Roger Schreiber

Personal information
- Full name: Roger Schreiber
- Date of birth: 21 January 1976 (age 49)
- Height: 1.66 m (5 ft 5 in)
- Position(s): Striker

Youth career
- until 1993: FC Basel

Senior career*
- Years: Team / Apps / (Gls)
- 1993–1996: FC Basel / 4 / (0)
- 1996–1998: SV Muttenz
- 1998: FC Concordia Basel
- 1999: FC Baden / 9 / (1)
- 1999–2001: SV Muttenz
- 2001–2002: FC Concordia Basel / 19 / (3)
- 2002–2003: FC Gelterkinden

Managerial career
- 2008–2017: FC Gelterkinden (youth)
- 2017–2018: FC Gelterkinden (assistant)
- 2018–2020: FC Gelterkinden

= Roger Schreiber =

Swiss footballer (born 1976)

Roger Schreiber (born 21 January 1976) is a Swiss former footballer who played in the 1990s and 2000s as striker.

==Football career==
Schreiber played his youth football by FC Basel and advanced to their first team for their 1993–94 season and signed his first professional contract under head-coach Claude Andrey. After playing in three test games Schreiber played his domestic league debut for the club in the away game on 14 August 1993 as Basel won 3–0 against SR Delémont. During that season his teammates were the likes of Swiss international goalkeeper Stefan Huber, defenders Massimo Ceccaroni, Marco Walker and Samir Tabakovic, the midfielders Mario Cantaluppi, Martin Jeitziner, Admir Smajić and Ørjan Berg and the Swiss international strikers Dario Zuffi and Philippe Hertig. Together they won the promotion/relegation group and became Nationalliga B champions and thus won promotion to the top flight of Swiss football. This after six seasons in the second tier.

Following the promotion season he stayed with the club for another two seasons before he moved on. During his time with the club, Schreiber played a total of 14 games for Basel without scoring a goal. Four of these games were in the Nationalliga B and Nationalliga A, one was in the UEFA Intertoto Cup and nine were friendly games.

Following his time with Basel, Schreiber moved on and played two seasons for local amateur club SV Muttenz. He then played six months for local club FC Concordia Basel before he played six months for FC Baden. With Baden he made nine appearances in the Nationalliga B, scoring one goal. He then returned to Muttenz for another two seasons. For the season 2001–02 Schreiber transferred to FC Concordia Basel. He played as regular in their team and had teammates such as Arjan Peço and Marco Streller. Schreiber played 19 games, scoring three goals, one on 28 July against SR Delémont and two on 31 August against Kriens.

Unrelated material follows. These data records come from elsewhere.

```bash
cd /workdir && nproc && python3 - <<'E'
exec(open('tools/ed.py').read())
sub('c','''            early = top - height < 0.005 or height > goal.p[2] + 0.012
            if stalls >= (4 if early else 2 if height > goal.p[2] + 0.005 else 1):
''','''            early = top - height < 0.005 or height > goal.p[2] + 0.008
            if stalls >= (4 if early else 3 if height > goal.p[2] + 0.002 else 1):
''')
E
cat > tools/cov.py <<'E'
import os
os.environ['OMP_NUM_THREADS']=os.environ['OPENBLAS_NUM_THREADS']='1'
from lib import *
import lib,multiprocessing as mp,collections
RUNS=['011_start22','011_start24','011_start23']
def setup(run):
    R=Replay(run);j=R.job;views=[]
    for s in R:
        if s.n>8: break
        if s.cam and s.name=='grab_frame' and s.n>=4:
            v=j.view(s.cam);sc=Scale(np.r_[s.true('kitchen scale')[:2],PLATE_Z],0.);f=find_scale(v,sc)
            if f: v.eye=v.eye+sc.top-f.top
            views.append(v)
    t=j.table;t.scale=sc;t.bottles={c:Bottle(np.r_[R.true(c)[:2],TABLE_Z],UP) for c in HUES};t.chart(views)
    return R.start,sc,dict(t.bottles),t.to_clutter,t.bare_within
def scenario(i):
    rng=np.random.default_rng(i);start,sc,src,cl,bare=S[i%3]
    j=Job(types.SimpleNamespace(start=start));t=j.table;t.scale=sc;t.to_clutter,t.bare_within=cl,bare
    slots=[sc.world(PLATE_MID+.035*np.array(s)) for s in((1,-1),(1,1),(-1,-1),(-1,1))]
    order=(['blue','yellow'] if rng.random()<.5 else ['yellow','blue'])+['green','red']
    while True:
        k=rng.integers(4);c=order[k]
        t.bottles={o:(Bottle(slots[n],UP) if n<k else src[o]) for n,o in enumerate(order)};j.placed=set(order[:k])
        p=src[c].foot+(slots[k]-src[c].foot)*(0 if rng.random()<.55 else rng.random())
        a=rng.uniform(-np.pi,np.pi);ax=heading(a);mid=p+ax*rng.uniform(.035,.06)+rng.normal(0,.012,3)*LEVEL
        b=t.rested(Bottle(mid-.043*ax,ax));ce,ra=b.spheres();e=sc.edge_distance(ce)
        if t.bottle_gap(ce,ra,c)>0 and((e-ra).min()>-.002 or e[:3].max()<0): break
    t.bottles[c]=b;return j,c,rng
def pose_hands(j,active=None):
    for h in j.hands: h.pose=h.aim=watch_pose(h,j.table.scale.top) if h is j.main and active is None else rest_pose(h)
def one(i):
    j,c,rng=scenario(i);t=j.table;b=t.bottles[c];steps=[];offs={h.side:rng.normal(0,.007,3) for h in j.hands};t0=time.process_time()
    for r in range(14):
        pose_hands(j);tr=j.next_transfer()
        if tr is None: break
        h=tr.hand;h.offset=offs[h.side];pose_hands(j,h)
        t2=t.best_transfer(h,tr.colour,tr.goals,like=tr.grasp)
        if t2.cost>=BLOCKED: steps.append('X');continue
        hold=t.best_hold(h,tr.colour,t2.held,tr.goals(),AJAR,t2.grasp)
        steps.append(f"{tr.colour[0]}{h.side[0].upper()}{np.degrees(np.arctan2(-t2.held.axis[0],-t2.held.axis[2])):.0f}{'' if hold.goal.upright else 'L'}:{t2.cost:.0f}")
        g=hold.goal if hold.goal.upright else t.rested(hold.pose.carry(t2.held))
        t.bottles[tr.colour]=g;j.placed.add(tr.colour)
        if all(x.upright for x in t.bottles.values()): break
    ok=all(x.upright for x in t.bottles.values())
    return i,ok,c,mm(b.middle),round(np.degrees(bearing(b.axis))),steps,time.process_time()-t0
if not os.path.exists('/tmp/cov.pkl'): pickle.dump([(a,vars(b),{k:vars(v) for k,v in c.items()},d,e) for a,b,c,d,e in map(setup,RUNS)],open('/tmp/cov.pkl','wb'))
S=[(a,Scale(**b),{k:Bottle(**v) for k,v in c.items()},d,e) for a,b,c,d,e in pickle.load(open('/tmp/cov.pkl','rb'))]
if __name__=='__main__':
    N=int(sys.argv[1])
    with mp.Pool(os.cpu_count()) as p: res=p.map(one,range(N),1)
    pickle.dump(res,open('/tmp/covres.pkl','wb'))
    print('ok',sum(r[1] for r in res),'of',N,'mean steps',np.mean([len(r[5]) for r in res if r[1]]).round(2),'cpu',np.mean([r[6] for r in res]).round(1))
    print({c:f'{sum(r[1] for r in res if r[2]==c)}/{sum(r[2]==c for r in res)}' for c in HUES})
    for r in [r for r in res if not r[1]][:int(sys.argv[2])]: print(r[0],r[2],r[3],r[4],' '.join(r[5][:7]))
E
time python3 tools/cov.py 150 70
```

Despite a mediocre first stage of the season, in the second stage the team was able to avoid relegation.

Following his season with Concordia, Schreiber decided to reduce his football and moved on to local amateur club FC Gelterkinden. He later became coach.

==Private life==
Roger Schreiber married Denise in 1999 and they have two sons, Kevin born in 2000 and Loris born in 2006. Both sons play football, Kevin plays for Black Stars and Loris plays in the youth system by FC Basel. The family Schreiber live in Gelterkinden. From 2008 Roger Schreiber was coach for local amateur club FC Gelterkinden, first with the youth teams and finally for their first team. He resigned from this job at the end of the season 2019–20.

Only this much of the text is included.